Decentralized social network and protocol

pump.io is an implementation of a social networking service built on a common communication protocol that can be used in a federated social network. Started by Evan Prodromou, it is a follow-up to his previous microblogging software StatusNet (later merged into GNU social) and its OStatus protocol. It is designed to be more lightweight and usable for general activity streams instead of the predecessor's focus on microblogging timelines.

Development of the software started in September 2011, with an initial version being released on October 3, 2012. identi.ca, the largest StatusNet instance at the time (which was also ran by Prodromou), converted to pump.io in June 2013.

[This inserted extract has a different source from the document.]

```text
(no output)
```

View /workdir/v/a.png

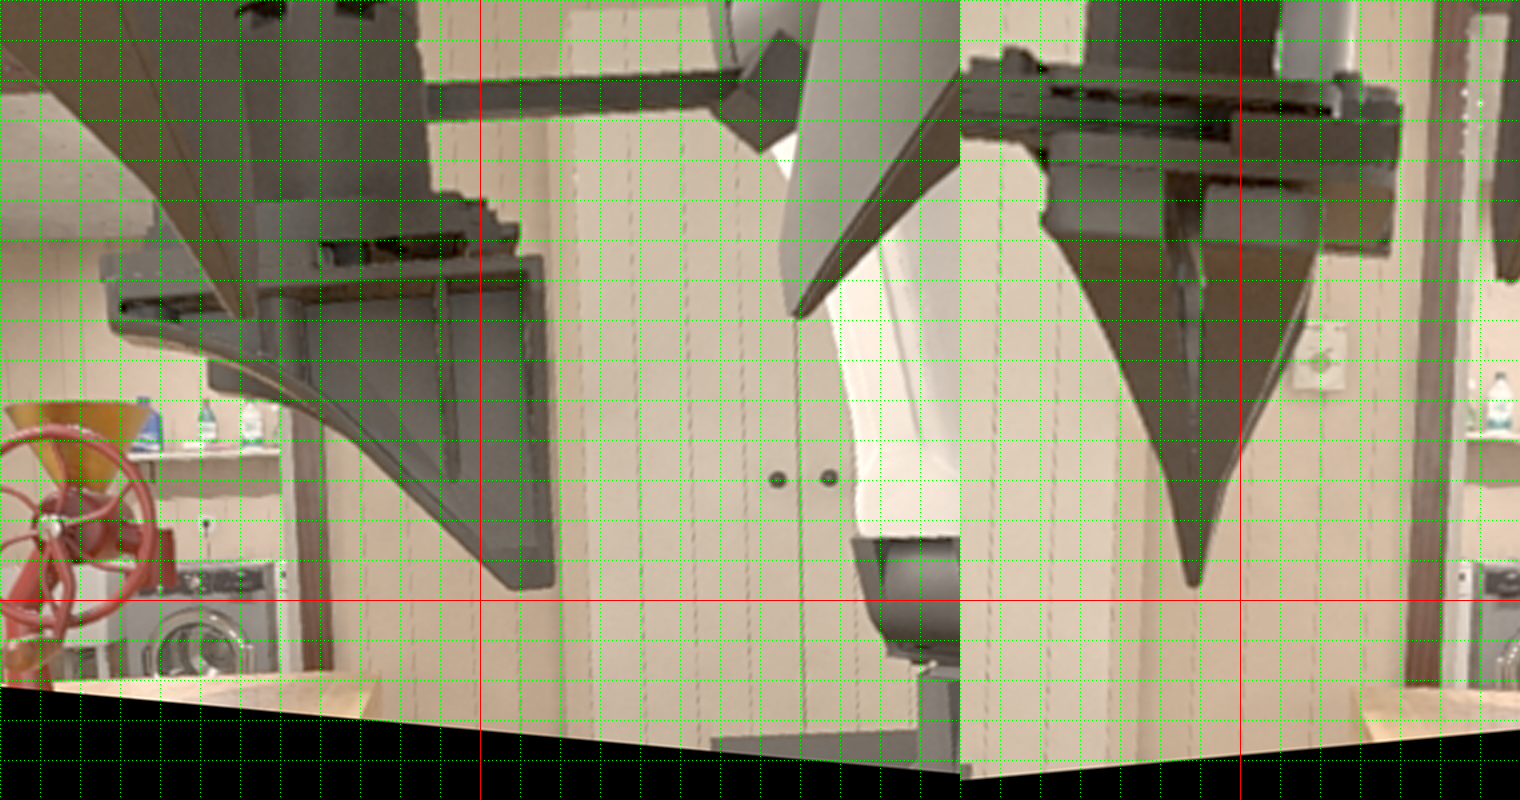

While never becoming as popular as its predecessor, the ActivityPump protocol that was designed for it was later used as a template for the creation and standardization of the ActivityPub standard, and development of pump.io has since been discontinued, with the latest version of the engine being released in 2020 and further development concluding by 2022.

== Technology ==
Pump.io is written in Node.js and uses Activity Streams as the format for commands and to transfer data via a simple REST inbox API. The software package also uses a NoSQL database such as MongoDB or Redis, and requires GraphicsMagick for uploading media.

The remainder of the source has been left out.